At times of turbulence in global markets, it is not uncommon for some clients to consider adding gold to their portfolios. Whether that turns out to be a wise decision will be known only in the future.
What we do know, however, is that there are many ways to invest in gold. Choosing carefully can enhance clients’ pretax and post-tax returns.
In order to make it easier for investors to buy gold, Wall Street has created publicly traded investments tied to gold. These vehicles differ in the levels of fees, liquidity and taxation.
The first gold ETF, SPDR Gold Shares (GLD) has a 0.4% expense ratio. GLD was set up as a grantor trust that owns gold — one-tenth of an ounce for each share of GLD.
The grantor trust is ignored for tax purposes, however, and the investor is taxed as if he is holding gold directly. This means that long-term gains on gold are taxed at a maximum rate of 28% instead of the usual 20% for long-term gains (note these tax rates do not include the 3.8% Medicare tax).
Another sponsor, iShares, followed with the iShares Gold Trust (IAU), which has an expense ratio of 0.25% and has the same characteristics. There are also other gold ETFs that are not as actively traded as these first two.
- Read more: Top Tax Issues for 2016
For clients thinking short term (less than one year), exchange-traded options on GLD, IAU or gold itself may offer the best overall deal. There are no management fees on exchange-traded options and the taxation can also be more attractive.

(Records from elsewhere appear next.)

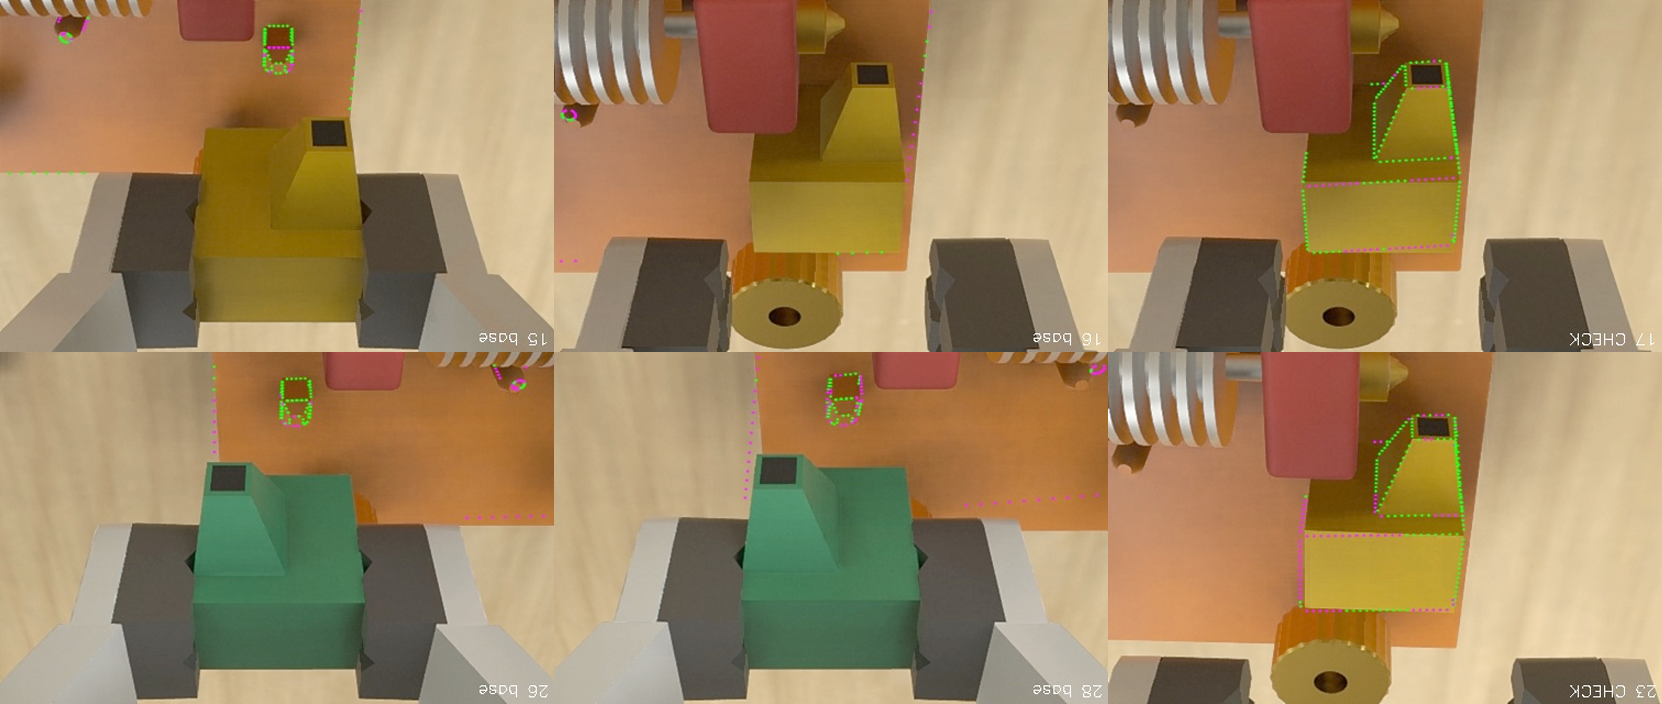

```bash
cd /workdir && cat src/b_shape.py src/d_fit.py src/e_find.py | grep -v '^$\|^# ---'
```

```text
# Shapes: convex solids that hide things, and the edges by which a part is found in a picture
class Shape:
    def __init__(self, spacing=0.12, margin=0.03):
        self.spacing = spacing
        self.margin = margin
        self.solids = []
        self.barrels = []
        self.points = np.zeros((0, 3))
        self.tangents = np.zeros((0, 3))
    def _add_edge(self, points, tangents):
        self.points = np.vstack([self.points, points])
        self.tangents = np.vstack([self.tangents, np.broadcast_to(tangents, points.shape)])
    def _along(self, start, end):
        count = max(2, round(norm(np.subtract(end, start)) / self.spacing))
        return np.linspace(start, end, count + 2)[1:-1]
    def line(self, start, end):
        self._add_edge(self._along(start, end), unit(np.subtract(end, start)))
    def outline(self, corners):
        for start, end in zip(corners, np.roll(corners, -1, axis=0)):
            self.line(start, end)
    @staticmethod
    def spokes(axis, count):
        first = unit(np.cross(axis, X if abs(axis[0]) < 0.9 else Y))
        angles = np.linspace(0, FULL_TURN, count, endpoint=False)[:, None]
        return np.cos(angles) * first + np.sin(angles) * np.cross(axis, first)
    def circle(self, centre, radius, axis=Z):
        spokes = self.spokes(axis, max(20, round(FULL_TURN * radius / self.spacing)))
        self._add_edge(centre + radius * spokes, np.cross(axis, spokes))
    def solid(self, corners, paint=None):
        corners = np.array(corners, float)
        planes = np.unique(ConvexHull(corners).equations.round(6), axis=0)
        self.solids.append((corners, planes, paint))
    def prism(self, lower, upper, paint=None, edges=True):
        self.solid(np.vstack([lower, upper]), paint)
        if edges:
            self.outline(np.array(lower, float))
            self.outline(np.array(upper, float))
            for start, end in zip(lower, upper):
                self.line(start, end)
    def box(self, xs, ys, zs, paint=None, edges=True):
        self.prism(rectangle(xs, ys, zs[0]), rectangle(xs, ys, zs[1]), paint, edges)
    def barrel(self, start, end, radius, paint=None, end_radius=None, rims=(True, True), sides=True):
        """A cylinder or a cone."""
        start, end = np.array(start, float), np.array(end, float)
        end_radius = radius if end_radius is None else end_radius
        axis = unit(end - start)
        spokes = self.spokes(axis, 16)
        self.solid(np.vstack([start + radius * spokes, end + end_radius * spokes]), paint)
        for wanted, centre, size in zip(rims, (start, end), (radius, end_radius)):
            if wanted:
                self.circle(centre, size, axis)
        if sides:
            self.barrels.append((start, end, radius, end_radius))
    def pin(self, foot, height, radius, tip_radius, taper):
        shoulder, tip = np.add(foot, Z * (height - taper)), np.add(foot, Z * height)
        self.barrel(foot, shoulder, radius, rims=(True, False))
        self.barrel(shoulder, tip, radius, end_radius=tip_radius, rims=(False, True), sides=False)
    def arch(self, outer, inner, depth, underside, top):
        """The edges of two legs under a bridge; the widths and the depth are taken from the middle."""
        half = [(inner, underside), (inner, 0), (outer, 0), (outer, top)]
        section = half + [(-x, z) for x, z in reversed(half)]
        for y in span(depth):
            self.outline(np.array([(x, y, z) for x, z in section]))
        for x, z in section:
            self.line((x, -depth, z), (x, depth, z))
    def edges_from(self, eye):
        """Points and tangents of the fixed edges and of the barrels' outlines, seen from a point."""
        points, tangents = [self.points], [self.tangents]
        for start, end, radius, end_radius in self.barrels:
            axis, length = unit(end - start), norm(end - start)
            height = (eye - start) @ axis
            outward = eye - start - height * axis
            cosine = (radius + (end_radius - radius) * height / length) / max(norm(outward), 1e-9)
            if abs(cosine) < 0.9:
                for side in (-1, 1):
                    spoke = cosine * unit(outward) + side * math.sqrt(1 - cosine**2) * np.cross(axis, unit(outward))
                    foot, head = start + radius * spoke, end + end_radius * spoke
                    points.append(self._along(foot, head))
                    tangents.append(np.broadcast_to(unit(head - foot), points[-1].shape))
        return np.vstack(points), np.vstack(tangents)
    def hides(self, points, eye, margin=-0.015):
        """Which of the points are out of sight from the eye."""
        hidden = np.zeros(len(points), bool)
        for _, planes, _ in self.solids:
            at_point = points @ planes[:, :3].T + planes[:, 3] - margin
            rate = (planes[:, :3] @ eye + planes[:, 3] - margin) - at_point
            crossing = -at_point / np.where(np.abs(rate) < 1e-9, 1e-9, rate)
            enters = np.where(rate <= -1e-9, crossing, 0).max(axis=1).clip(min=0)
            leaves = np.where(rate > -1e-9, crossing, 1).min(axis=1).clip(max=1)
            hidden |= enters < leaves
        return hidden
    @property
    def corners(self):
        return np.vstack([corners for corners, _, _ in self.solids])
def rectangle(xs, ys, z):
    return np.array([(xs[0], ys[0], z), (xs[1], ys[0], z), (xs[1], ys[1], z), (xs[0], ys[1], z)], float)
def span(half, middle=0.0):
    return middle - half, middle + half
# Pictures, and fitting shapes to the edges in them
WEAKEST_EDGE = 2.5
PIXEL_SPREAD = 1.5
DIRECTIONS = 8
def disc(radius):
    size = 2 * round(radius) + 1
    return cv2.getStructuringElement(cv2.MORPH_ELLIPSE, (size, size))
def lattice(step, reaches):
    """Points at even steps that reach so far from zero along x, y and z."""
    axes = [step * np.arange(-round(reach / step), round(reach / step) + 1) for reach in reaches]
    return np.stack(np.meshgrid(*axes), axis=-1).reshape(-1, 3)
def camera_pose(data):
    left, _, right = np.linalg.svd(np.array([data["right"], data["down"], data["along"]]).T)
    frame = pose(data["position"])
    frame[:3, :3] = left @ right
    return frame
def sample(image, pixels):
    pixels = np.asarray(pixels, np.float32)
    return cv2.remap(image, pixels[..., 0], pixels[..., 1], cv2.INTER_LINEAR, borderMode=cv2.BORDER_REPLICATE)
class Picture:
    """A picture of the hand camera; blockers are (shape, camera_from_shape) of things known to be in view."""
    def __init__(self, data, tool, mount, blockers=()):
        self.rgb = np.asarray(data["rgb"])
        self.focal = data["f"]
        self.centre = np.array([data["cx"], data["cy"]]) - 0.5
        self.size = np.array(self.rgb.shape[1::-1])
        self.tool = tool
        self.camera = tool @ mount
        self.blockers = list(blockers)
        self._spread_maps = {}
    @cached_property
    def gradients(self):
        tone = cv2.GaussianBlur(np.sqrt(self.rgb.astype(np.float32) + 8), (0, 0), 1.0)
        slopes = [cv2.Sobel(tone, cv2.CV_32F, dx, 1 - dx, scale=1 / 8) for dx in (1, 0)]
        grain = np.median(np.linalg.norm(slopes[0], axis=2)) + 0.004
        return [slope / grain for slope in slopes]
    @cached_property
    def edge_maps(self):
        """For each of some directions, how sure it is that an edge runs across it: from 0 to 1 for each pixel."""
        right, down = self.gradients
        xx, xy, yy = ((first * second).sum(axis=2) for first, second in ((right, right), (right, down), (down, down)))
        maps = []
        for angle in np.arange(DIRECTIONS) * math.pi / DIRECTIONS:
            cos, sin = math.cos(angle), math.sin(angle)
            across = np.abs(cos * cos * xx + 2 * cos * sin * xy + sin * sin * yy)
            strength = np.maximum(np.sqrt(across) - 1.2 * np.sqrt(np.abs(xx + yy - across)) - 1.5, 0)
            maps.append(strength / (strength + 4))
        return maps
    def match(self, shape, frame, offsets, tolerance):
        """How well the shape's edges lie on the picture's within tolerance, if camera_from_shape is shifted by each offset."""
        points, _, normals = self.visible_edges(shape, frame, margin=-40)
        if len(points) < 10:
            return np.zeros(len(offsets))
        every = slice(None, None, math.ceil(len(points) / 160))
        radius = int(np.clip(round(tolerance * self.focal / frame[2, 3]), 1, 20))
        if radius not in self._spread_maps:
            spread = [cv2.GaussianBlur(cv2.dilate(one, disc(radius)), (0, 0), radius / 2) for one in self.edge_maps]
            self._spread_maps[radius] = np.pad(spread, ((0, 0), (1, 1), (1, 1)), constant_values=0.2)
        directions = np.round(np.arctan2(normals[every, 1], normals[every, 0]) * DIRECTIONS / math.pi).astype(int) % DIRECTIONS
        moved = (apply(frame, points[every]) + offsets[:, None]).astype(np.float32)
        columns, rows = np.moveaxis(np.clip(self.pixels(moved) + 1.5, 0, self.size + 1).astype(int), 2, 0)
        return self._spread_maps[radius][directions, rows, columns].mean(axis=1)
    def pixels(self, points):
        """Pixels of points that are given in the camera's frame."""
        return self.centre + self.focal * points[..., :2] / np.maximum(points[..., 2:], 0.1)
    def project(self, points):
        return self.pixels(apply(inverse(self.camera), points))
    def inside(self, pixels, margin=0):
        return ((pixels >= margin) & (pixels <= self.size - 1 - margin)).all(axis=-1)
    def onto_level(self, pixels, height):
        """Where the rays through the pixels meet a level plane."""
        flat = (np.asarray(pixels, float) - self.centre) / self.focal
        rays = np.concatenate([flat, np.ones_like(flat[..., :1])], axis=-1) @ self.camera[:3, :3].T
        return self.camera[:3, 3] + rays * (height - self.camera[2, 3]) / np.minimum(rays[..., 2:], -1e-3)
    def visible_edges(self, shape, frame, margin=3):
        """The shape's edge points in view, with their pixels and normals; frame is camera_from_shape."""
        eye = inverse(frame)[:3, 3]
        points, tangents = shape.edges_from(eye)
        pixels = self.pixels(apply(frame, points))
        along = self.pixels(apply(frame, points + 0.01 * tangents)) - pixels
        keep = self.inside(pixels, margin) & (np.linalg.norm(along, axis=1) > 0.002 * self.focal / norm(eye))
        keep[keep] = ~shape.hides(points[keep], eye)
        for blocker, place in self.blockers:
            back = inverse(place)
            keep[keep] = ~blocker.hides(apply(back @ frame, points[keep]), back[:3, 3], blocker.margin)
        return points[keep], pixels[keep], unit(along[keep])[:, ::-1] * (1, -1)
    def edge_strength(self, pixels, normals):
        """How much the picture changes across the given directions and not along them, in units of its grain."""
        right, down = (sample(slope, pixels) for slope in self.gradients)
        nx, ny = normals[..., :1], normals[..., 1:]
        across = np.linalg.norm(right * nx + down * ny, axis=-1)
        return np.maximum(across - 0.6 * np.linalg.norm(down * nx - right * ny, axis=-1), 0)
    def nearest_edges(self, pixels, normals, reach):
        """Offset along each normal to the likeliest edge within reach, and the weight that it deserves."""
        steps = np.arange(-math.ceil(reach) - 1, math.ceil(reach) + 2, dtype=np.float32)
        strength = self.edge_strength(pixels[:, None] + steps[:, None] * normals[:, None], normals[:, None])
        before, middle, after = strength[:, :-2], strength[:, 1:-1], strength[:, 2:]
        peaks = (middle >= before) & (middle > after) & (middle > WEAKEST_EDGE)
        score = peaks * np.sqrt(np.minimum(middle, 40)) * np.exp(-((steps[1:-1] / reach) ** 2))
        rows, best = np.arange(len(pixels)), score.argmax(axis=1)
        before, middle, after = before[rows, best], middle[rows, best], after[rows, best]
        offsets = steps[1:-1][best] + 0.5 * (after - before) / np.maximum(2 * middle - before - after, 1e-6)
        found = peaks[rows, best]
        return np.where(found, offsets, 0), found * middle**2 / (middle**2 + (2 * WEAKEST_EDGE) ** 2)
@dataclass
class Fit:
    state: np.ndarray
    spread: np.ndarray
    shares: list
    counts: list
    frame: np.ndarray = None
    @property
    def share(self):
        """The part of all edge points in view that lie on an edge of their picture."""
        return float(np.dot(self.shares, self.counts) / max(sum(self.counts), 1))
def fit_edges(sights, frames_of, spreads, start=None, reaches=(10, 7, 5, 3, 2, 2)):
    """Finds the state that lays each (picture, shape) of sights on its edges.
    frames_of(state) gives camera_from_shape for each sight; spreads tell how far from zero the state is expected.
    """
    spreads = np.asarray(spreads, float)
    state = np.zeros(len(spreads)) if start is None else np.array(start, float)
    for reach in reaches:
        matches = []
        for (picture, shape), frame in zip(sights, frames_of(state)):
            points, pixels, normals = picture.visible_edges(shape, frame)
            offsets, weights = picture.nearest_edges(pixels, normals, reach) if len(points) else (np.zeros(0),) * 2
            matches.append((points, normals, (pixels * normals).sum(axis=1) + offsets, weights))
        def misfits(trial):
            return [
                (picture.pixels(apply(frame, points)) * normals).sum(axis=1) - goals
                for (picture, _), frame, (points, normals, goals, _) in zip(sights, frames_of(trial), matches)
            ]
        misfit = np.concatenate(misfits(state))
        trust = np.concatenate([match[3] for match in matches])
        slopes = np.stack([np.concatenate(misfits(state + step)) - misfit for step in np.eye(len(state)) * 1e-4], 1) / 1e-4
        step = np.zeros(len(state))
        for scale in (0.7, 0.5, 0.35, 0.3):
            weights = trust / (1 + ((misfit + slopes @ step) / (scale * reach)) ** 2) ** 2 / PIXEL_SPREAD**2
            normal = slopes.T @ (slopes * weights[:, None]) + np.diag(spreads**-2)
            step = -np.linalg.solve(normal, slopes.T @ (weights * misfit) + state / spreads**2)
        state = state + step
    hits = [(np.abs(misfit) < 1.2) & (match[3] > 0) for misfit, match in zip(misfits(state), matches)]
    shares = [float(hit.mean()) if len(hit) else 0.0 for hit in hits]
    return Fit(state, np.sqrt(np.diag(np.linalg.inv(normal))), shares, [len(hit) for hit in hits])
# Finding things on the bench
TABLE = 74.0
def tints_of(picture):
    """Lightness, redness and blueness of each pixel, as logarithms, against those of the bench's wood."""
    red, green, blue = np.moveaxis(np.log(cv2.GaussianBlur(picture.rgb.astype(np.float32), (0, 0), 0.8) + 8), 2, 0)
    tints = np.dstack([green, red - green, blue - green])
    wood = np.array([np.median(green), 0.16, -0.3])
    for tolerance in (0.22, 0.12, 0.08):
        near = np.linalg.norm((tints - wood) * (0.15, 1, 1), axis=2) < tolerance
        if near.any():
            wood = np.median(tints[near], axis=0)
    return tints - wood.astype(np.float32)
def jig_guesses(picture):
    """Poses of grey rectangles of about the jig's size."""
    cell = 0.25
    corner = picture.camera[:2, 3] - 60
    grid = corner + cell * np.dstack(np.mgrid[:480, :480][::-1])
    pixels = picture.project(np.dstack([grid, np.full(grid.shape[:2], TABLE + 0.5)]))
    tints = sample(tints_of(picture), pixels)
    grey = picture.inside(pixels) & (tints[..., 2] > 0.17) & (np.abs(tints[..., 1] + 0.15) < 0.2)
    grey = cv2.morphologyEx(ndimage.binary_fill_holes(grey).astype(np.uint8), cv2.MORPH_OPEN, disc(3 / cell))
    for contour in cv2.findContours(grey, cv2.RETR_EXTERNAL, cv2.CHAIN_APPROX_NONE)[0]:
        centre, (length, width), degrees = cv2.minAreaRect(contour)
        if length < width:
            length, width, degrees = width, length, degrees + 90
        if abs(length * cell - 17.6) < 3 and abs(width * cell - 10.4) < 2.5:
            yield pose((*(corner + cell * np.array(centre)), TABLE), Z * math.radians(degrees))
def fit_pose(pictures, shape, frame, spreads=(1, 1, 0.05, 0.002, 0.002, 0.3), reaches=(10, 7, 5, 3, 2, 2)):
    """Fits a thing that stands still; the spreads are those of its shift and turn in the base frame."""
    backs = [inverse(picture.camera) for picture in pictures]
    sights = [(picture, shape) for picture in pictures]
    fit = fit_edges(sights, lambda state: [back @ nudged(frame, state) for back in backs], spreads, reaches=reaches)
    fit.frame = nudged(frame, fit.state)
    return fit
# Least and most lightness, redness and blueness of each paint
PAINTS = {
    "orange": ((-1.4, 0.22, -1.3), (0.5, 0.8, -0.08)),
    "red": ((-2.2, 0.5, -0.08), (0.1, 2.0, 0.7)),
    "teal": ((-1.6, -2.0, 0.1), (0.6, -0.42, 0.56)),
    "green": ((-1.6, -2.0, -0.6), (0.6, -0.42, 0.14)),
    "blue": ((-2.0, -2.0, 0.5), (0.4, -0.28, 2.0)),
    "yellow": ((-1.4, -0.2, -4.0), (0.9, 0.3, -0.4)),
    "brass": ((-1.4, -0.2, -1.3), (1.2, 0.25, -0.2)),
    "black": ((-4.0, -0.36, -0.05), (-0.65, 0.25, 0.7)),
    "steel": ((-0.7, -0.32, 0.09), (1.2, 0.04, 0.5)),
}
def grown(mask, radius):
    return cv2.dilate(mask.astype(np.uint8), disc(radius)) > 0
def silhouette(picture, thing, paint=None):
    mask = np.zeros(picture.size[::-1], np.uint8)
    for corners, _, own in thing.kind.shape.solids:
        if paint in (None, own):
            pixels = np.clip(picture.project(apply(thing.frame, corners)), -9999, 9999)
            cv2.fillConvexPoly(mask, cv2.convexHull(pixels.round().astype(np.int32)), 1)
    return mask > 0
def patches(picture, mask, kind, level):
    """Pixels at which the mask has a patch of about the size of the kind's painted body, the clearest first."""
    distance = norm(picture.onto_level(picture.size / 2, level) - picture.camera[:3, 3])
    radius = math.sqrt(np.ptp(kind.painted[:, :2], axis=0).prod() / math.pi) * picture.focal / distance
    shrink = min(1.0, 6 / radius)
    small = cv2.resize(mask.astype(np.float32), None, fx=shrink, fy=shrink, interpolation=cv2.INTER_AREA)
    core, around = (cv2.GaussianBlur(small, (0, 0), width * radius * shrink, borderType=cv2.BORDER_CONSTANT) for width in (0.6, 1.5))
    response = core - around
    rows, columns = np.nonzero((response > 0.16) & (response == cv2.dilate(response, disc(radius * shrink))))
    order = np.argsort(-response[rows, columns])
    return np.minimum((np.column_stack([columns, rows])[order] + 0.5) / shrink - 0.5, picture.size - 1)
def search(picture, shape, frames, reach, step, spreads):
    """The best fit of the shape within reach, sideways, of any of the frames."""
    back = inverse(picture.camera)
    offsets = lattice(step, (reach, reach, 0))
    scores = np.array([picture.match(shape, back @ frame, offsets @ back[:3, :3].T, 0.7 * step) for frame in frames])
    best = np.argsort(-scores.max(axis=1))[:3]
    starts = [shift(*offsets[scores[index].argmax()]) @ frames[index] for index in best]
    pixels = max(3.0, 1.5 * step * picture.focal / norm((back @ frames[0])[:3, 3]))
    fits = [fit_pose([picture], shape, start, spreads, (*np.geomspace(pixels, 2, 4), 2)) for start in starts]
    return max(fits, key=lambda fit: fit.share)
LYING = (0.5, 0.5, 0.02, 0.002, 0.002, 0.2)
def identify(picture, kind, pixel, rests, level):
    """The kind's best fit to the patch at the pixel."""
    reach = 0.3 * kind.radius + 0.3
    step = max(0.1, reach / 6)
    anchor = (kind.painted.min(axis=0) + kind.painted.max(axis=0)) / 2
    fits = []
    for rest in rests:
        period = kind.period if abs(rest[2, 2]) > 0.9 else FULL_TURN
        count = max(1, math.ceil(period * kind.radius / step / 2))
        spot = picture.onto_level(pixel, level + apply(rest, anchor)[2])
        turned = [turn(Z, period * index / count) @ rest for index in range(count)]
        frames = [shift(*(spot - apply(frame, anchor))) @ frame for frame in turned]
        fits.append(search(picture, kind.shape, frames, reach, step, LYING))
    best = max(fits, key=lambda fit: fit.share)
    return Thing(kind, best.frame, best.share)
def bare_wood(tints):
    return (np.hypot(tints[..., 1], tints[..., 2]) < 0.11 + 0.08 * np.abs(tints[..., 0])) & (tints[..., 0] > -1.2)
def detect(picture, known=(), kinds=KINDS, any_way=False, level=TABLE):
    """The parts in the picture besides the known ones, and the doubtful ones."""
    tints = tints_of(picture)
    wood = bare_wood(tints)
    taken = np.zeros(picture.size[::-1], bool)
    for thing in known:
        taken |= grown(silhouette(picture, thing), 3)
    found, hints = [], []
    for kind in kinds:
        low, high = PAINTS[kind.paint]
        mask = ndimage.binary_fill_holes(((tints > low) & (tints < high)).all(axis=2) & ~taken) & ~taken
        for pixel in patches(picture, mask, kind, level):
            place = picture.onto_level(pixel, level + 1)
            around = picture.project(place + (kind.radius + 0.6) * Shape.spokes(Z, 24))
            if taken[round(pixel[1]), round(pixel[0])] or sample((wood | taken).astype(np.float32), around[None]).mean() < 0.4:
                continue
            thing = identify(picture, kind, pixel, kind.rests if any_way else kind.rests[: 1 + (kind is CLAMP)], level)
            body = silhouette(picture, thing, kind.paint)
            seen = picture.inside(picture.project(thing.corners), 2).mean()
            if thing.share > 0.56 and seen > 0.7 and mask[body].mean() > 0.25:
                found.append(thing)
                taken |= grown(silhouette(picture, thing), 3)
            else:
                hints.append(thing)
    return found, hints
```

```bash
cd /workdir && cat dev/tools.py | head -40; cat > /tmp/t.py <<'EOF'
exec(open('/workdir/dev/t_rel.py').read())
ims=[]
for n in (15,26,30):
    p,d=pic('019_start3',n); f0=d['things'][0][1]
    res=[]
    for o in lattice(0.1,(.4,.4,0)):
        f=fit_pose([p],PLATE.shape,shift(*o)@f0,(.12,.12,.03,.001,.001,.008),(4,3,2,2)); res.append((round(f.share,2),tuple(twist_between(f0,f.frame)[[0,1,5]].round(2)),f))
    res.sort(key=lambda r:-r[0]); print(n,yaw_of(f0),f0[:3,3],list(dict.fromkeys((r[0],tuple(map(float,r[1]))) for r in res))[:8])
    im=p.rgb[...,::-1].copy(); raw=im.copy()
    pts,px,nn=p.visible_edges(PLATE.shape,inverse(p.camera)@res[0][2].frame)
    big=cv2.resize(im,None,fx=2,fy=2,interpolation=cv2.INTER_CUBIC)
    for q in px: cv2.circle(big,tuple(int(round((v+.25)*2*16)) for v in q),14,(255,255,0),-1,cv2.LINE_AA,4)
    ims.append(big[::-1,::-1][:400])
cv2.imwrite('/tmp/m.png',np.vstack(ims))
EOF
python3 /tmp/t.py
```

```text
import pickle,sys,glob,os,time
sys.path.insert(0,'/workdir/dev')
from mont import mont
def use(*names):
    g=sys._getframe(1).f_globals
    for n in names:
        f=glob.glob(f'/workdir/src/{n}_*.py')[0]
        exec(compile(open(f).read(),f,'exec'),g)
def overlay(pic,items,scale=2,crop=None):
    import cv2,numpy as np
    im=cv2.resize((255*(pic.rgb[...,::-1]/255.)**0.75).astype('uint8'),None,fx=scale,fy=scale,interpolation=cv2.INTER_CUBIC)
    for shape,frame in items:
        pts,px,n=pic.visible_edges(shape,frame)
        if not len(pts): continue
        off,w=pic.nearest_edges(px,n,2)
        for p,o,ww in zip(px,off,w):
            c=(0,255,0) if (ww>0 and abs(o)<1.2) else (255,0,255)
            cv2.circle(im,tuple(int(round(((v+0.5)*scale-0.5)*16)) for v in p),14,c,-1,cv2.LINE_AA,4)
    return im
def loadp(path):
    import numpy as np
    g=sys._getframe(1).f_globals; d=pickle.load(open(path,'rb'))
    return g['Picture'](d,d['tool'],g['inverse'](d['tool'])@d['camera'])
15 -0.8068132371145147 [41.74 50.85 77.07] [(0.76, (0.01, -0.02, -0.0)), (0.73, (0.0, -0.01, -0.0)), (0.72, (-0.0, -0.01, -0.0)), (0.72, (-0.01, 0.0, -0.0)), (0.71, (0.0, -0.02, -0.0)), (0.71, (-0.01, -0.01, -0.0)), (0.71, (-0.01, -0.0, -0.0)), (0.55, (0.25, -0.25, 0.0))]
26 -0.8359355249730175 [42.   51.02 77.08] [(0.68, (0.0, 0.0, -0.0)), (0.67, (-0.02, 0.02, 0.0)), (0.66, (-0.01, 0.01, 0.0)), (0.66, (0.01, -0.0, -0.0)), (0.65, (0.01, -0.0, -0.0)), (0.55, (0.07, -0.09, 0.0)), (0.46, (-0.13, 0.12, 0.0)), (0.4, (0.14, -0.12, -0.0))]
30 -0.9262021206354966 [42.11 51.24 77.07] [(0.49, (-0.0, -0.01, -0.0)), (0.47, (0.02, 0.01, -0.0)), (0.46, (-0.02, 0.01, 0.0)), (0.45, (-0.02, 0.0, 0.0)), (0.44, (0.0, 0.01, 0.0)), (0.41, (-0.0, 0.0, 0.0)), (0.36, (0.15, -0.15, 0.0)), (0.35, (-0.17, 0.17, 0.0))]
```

Exchange-traded options on equities are taxed normally, but all exchange-traded options whose underlying security is anything but an equity, is automatically taxed as an IRC Section 1256 contract.
These 1256 contracts are taxed as if 60% of any gains are long term and the other 40% are short term, no matter how long you hold them; this creates a maximum rate of 27.84%. This is clearly superior to the 39.6% tax rate on short-term gains.
These listed options can also be useful to those who contemplate shorting GLD because all profits on short sales are taxed at the maximum tax rate no matter how long the short sale has been in place.
For those with a longer-term outlook, there are vehicles that could offer maximum taxation of 20% instead of the collectible rate of 28%.
Another possibility is the exchange-traded note issued by UBS tied to gold’s price. ETNs trade like ETFs but do not hold physical gold; an ETN is debt issued by the sponsor. Thus, investors in ETNs take a credit risk related to the issuer that investors in ETFs do not.
The ETN is taxed normally for holders (less than 12 months at 39.6%, and gains from holdings of more than 12 months at 20%). UBG, the UBS ETN, has an annual fee of 30 basis points and would offer a lower long-term gain tax rate than the tax rate on gold ETF profits.
If a client is comfortable taking a credit risk, there are also possibilities for better tax results than that of GLD through the use of over-the-counter options.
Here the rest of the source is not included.